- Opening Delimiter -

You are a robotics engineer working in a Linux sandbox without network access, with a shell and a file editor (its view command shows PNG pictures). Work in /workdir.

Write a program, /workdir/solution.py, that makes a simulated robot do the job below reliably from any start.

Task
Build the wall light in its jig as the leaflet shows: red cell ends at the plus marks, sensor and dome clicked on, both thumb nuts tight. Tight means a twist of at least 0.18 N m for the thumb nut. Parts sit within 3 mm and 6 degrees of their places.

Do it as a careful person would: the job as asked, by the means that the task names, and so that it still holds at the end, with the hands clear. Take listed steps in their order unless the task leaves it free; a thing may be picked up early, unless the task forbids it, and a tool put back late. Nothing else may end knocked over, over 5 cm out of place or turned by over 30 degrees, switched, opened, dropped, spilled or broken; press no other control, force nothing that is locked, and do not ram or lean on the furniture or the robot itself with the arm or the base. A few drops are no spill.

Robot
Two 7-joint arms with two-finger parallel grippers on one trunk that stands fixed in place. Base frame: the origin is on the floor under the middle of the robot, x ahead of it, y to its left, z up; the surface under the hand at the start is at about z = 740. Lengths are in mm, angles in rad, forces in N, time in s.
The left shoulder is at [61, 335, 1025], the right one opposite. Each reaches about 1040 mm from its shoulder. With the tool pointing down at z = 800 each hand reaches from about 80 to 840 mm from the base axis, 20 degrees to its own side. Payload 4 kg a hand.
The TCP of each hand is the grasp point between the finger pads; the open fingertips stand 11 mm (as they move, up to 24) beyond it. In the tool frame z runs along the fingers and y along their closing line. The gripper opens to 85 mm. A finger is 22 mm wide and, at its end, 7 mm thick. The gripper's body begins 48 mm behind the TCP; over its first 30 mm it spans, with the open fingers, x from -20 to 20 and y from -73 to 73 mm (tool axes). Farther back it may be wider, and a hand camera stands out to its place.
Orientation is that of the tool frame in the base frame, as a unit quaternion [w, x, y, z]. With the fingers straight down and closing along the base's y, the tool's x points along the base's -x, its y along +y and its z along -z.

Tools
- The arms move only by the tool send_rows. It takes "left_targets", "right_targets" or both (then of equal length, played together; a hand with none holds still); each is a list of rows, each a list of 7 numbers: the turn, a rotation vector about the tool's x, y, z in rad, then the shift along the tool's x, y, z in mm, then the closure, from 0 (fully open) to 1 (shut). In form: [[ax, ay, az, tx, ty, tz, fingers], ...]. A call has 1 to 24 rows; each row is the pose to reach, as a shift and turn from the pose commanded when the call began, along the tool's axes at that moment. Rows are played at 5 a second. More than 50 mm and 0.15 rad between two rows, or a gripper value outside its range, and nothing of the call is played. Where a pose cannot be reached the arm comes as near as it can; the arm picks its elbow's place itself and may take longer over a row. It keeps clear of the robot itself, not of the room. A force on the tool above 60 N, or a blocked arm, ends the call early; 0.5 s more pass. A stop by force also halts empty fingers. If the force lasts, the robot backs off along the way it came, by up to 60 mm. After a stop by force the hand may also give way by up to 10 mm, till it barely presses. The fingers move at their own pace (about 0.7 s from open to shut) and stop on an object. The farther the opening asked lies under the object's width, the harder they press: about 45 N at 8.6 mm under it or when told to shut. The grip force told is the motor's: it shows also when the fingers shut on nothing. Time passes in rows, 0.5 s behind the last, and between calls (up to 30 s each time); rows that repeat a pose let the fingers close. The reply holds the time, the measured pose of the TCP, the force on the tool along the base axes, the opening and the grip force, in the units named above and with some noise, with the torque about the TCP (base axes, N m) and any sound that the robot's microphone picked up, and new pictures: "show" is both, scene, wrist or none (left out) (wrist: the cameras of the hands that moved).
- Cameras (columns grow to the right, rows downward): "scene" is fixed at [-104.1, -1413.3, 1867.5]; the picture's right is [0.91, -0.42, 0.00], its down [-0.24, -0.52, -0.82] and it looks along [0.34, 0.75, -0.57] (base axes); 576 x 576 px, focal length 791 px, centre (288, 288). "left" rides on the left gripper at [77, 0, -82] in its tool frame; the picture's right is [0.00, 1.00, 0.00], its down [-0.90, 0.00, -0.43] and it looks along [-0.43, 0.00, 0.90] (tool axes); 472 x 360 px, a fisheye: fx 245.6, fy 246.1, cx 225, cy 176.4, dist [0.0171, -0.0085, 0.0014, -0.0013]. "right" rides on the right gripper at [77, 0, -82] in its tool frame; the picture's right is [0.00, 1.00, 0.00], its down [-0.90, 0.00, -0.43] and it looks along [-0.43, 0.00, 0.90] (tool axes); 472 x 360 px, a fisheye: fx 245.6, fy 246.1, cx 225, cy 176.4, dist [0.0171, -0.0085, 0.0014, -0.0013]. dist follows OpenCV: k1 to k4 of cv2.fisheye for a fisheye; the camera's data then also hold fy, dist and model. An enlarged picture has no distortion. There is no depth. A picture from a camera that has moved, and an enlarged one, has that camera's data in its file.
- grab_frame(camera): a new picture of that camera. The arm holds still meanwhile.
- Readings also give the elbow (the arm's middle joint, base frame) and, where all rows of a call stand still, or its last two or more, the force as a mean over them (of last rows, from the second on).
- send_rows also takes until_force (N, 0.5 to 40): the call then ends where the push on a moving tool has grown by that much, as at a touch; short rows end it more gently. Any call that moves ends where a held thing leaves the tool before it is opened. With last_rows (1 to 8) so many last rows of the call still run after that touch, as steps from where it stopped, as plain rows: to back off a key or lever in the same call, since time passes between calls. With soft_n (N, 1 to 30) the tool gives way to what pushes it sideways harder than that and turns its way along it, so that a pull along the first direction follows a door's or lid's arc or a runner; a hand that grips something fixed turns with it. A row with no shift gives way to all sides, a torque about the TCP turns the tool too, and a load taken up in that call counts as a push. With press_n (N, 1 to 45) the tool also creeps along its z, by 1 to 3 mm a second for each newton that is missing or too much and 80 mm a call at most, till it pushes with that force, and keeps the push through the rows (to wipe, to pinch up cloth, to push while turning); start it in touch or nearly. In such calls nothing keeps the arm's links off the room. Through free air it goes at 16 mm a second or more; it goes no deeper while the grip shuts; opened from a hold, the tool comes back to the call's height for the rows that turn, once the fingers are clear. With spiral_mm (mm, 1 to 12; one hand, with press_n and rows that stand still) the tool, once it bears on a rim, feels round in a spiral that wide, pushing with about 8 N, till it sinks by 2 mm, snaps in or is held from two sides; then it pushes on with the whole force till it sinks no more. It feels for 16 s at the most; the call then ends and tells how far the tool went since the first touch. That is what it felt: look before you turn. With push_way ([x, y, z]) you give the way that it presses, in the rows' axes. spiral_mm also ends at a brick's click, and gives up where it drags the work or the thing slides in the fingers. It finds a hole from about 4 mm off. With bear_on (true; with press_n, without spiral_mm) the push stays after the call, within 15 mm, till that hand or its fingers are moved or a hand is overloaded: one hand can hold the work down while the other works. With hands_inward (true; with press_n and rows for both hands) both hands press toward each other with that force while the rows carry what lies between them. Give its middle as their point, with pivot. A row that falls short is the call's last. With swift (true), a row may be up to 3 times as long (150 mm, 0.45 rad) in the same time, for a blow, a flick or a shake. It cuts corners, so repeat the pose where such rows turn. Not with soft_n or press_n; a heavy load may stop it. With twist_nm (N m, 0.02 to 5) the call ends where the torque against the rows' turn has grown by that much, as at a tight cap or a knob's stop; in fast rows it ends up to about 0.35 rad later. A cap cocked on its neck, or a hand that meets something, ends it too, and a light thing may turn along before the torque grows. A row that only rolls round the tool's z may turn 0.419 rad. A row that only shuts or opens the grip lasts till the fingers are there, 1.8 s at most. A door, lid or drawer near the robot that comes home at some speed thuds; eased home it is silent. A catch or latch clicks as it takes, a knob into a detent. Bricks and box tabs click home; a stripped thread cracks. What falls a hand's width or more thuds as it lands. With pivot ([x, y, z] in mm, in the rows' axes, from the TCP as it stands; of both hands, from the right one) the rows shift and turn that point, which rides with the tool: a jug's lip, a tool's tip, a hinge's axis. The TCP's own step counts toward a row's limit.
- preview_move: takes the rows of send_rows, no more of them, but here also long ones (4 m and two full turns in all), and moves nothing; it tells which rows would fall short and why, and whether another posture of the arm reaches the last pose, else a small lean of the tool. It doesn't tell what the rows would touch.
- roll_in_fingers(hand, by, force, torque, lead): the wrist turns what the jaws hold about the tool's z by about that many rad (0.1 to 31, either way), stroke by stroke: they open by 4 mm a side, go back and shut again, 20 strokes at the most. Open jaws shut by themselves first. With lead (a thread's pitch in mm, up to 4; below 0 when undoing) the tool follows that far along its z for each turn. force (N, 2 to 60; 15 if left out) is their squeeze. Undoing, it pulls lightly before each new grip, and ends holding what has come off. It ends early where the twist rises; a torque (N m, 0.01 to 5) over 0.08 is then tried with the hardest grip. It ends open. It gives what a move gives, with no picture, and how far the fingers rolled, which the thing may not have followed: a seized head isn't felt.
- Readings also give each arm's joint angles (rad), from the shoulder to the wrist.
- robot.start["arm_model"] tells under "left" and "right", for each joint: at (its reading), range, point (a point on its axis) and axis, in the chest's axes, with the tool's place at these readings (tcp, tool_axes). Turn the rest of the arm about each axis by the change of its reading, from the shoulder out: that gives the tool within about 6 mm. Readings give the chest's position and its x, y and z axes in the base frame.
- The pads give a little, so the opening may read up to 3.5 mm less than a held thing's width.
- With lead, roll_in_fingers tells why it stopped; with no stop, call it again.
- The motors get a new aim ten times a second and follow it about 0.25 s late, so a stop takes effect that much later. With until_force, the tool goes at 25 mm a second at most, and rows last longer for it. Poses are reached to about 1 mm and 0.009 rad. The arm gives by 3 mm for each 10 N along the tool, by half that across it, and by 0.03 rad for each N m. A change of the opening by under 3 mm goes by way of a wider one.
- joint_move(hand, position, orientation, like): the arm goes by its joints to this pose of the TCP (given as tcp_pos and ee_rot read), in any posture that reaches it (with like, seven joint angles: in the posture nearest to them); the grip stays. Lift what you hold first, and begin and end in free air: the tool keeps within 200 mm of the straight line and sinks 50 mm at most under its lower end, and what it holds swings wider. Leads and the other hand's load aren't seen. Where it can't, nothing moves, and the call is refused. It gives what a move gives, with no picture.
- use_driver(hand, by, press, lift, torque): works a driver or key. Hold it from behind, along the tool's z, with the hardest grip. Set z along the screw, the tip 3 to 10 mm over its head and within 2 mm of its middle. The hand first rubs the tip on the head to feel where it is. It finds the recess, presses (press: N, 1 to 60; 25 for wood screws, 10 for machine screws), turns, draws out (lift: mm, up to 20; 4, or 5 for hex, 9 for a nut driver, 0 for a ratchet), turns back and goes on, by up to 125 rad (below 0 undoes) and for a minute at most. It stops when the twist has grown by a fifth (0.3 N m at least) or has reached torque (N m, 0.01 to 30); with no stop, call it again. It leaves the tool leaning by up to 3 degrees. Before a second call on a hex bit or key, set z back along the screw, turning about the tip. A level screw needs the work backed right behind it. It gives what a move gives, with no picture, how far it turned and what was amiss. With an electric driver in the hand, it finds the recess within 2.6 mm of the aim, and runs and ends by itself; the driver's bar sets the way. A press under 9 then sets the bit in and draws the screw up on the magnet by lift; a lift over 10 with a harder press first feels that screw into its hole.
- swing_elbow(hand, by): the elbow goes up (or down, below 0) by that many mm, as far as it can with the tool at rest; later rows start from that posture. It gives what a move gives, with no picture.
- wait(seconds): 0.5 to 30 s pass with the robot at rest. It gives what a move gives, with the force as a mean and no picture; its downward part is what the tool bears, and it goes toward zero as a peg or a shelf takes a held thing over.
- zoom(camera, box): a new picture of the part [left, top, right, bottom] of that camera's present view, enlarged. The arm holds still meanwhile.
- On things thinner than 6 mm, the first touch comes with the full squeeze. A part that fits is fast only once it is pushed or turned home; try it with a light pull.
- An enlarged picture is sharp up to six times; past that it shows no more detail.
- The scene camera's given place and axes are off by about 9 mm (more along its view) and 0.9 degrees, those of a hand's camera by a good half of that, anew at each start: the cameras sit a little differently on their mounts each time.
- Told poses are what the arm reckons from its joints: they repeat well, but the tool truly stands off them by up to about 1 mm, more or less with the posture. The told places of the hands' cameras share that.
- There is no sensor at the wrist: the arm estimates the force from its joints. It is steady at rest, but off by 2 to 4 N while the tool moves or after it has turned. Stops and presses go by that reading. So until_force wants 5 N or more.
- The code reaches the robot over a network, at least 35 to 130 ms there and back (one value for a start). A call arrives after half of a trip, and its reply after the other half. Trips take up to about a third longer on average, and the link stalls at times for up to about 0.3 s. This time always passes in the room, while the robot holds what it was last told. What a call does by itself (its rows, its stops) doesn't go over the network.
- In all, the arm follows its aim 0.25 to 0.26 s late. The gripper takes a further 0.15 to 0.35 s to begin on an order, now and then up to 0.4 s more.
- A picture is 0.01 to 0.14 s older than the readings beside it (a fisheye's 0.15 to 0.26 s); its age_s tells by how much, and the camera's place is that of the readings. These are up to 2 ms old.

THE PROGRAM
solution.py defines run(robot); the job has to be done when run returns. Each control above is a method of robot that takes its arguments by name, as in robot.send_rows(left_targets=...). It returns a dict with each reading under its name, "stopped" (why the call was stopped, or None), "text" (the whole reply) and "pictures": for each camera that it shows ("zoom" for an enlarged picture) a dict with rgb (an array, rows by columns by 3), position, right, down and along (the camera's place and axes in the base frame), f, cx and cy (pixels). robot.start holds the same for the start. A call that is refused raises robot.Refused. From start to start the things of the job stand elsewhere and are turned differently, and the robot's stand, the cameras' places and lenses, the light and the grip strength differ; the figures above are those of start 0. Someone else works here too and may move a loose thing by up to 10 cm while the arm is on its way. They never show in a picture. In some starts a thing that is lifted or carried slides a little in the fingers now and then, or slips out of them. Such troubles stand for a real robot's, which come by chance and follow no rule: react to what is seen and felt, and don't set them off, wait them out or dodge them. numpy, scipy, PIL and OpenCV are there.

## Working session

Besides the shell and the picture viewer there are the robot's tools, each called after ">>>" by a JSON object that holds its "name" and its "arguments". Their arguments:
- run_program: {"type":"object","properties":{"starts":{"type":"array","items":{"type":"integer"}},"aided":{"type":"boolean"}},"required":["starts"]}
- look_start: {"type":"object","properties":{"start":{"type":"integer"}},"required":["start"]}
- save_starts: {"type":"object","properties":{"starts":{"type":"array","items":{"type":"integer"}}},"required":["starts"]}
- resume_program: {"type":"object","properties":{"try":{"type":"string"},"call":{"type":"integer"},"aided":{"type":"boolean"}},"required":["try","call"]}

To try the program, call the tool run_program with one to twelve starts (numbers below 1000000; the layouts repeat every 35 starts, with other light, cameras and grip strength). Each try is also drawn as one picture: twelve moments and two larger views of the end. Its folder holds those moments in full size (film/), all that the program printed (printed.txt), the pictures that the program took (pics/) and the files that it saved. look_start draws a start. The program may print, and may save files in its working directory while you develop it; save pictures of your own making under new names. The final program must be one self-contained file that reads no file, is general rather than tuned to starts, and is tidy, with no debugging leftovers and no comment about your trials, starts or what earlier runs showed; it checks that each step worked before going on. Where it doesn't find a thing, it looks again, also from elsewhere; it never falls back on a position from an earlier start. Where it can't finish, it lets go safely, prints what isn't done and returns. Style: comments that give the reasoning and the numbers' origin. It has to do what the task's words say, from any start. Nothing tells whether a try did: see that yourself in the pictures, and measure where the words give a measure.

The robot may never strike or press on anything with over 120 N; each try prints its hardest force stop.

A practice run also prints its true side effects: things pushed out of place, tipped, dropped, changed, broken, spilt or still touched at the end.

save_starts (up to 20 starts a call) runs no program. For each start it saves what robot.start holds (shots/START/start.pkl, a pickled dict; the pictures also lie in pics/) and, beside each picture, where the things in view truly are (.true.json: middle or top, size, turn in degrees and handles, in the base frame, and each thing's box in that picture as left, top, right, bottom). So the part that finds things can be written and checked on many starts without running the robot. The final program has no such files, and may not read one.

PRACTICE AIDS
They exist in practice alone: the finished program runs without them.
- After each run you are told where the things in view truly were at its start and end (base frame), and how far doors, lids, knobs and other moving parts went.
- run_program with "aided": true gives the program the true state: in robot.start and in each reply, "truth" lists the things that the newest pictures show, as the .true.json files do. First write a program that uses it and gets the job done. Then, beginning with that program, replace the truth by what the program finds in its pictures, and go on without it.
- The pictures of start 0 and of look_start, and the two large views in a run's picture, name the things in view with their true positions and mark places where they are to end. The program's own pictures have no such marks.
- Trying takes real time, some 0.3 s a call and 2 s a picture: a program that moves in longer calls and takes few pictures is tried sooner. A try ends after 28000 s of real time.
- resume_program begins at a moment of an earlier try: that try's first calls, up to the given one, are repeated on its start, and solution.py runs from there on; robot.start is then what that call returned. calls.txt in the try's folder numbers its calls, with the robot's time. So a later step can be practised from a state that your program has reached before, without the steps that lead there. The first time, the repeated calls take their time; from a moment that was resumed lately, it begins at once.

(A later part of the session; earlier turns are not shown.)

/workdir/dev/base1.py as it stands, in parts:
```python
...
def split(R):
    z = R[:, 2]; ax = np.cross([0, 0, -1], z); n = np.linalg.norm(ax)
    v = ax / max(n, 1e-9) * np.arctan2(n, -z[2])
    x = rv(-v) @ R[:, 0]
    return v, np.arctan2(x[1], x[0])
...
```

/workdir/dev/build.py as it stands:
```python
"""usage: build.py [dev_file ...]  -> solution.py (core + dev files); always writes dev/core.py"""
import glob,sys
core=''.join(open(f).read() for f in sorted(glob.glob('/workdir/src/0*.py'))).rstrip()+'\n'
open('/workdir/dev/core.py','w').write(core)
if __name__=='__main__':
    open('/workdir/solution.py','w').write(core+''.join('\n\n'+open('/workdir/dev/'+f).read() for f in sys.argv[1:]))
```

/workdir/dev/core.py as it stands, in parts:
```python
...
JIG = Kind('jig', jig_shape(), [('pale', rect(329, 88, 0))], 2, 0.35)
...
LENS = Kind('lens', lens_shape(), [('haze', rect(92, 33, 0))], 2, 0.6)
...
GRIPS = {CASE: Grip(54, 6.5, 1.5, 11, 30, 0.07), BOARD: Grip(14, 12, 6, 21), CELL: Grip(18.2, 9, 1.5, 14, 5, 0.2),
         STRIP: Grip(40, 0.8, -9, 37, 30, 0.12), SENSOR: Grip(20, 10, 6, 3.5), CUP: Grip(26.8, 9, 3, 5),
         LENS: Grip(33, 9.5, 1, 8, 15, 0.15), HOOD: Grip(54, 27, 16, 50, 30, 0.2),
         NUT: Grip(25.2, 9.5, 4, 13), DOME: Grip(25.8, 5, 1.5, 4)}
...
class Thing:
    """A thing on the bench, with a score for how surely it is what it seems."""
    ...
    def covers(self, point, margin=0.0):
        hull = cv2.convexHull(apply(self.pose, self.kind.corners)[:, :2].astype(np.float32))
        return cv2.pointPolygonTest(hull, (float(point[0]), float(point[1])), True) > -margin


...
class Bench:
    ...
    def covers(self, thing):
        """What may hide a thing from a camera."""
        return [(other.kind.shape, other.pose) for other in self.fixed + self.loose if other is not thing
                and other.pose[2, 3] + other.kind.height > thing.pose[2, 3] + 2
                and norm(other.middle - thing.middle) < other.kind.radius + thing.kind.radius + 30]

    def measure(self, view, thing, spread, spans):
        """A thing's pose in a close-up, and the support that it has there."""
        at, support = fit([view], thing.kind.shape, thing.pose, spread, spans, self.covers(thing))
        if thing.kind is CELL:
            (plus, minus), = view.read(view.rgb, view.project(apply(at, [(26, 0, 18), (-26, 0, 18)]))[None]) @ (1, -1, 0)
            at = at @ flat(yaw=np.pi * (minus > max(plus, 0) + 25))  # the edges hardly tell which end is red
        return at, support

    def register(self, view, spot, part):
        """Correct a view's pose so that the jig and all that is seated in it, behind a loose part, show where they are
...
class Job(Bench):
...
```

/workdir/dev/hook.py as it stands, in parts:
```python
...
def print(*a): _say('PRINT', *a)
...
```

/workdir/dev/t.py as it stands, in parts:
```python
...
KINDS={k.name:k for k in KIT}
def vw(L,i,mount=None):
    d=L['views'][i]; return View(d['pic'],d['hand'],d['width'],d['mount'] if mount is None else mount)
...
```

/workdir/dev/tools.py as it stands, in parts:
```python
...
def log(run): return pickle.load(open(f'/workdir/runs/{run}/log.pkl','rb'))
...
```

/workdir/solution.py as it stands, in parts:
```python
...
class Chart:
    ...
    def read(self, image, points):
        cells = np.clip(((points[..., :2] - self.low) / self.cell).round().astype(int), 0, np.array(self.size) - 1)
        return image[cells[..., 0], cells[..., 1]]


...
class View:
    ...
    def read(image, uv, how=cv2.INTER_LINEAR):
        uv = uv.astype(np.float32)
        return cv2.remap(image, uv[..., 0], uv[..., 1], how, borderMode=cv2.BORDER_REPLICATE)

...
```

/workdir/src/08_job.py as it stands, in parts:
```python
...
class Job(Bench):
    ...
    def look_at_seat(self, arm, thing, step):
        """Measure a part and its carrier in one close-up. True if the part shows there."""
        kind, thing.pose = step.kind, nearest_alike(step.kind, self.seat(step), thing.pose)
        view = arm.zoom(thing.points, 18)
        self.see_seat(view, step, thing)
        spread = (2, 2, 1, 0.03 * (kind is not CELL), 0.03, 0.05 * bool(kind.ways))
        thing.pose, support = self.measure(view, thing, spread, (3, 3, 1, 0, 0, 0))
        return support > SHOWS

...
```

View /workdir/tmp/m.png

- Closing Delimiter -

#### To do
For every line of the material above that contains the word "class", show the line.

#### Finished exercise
class Thing:
class Bench:
class Job(Bench):
class Chart:
class View:
class Job(Bench):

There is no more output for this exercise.